Lee finally got the chance to advance his progressive ideas in December of 1944. With combat casualty rates, not to mention frostbite and trench foot, creating critical manpower shortages in frontline units, Lee permitted blacks under his command to volunteer for combat units — a radical move at that time. On the home front, blacks suffered open discrimination. Whites-only restaurants and movie theatres dotted the Southern states. Lynchings were still commonplace. Eisenhower’s chief of staff, Walter Bedell “Beetle” Smith, chastised Lee for his egalitarian outlook. Yet the maverick general refused to back down. In fact, because of Lee, thousands of black men would give up their safe supply jobs and warm beds to go into combat – and show the world they were men like any other.
By March 1945, when the end of the war was in sight, Lee’s enemies were still lobbying to have him relieved of command.

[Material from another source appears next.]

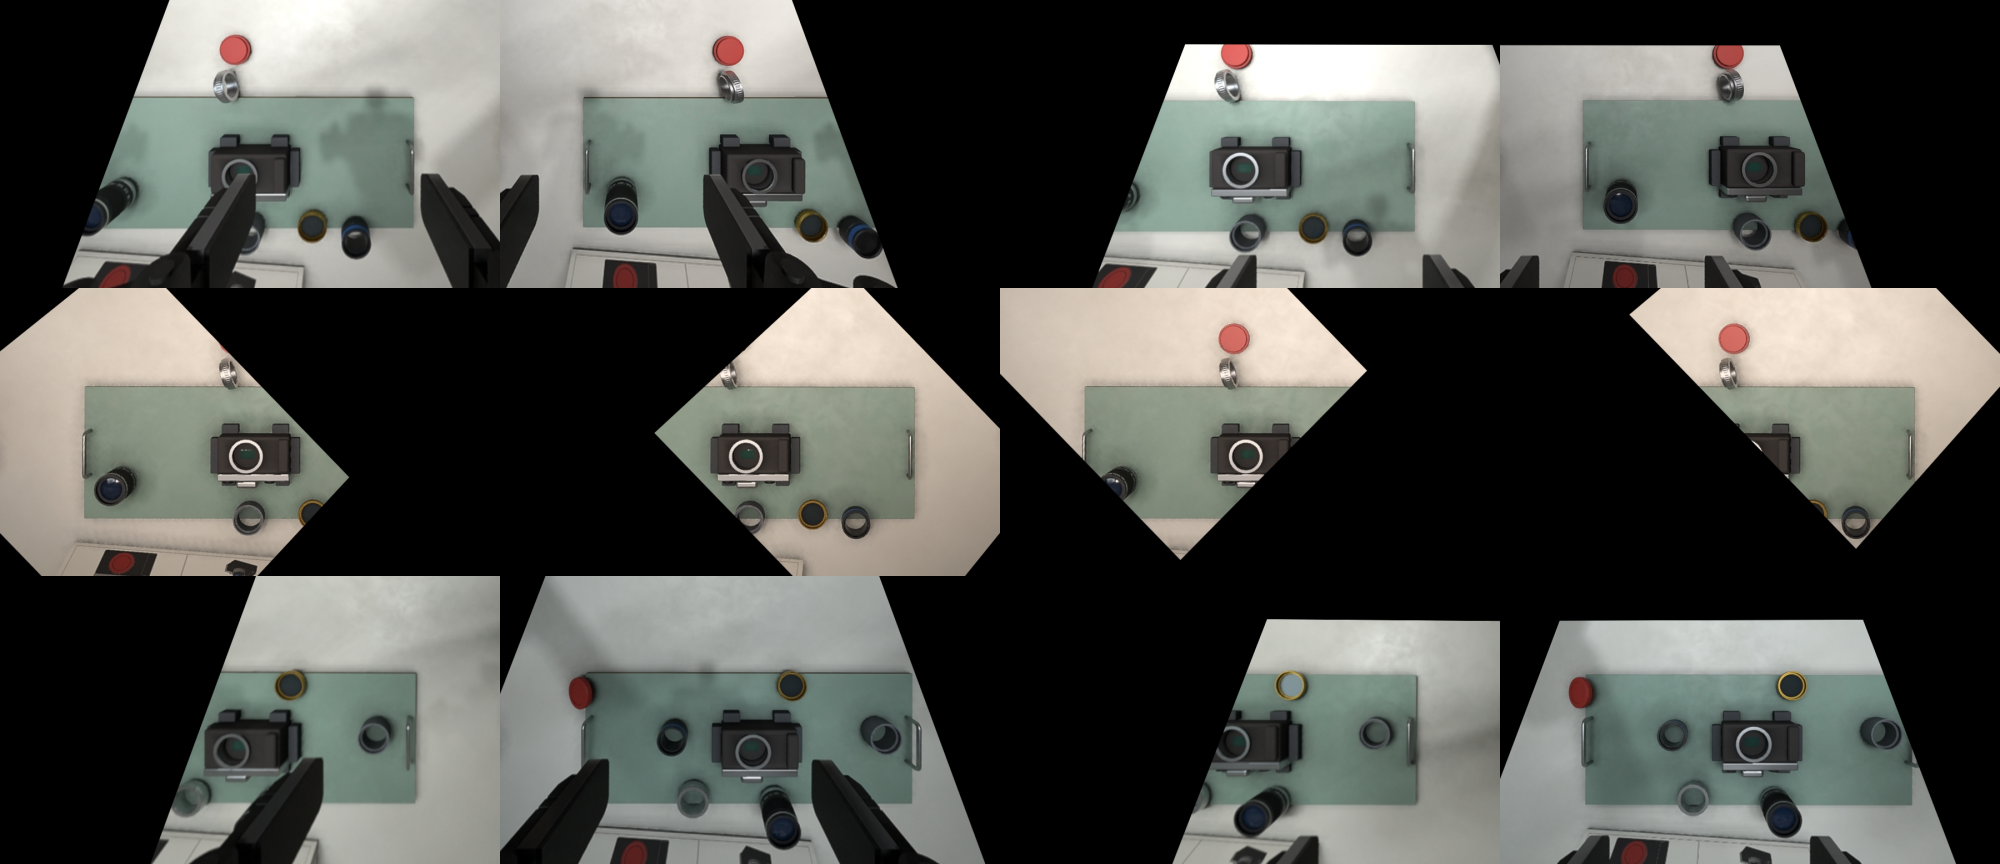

Eisenhower refused to do it. And since then, a generation of military historians have had great fun making fun of Lee.
But he deserves better. In fact, after the war, the three defeated Axis nations needed administrators to oversee reconstruction. Douglas MacArthur was appointed governor general of Japan, General Lucius Clay oversaw Germany for the Allies and it was Lee who managed Italy’s rehabilitation. It was a tribute to his excellent leadership and (perhaps) a sort of atonement by the army for the shabby treatment he received during the war.
Hank H. Cox is author of The General Who Wore Six Stars. A veteran journalist, speech writer and public relations guru in Takoma Park, Maryland, his other titles include Lincoln and the Sioux Uprising of 1862, For Love Of A Dangerous Girl and Conversations With The Devil. You can follow him on Twitter @HankHCox
My buddy, Bob Rieders and I who were stationed in the European Theater Headquarters in Paris (1944-46 were about to go our separate ways when we ran smack into our General, John Lee, and his entourage.
I was dressed casually that morning, my tie hanging from unbuttoned collar, as I had the weekend off and was on my way to visit my Uncle Al, a soldier, in Rheims. The General stopped short and, in a commanding voice, asked, “What’s wrong with this picture, soldier?”
Bob, an amateur photographer and later a professional one, looked around and asked, “Picture, what picture?” in his decidedly New York twang.
Whereupon the General stepped in front of me, cinched up my tie, and returned my salute, exclaiming, “Now you look like a soldier!”
I want to add that we soldiers in his command were treated well. Mel C.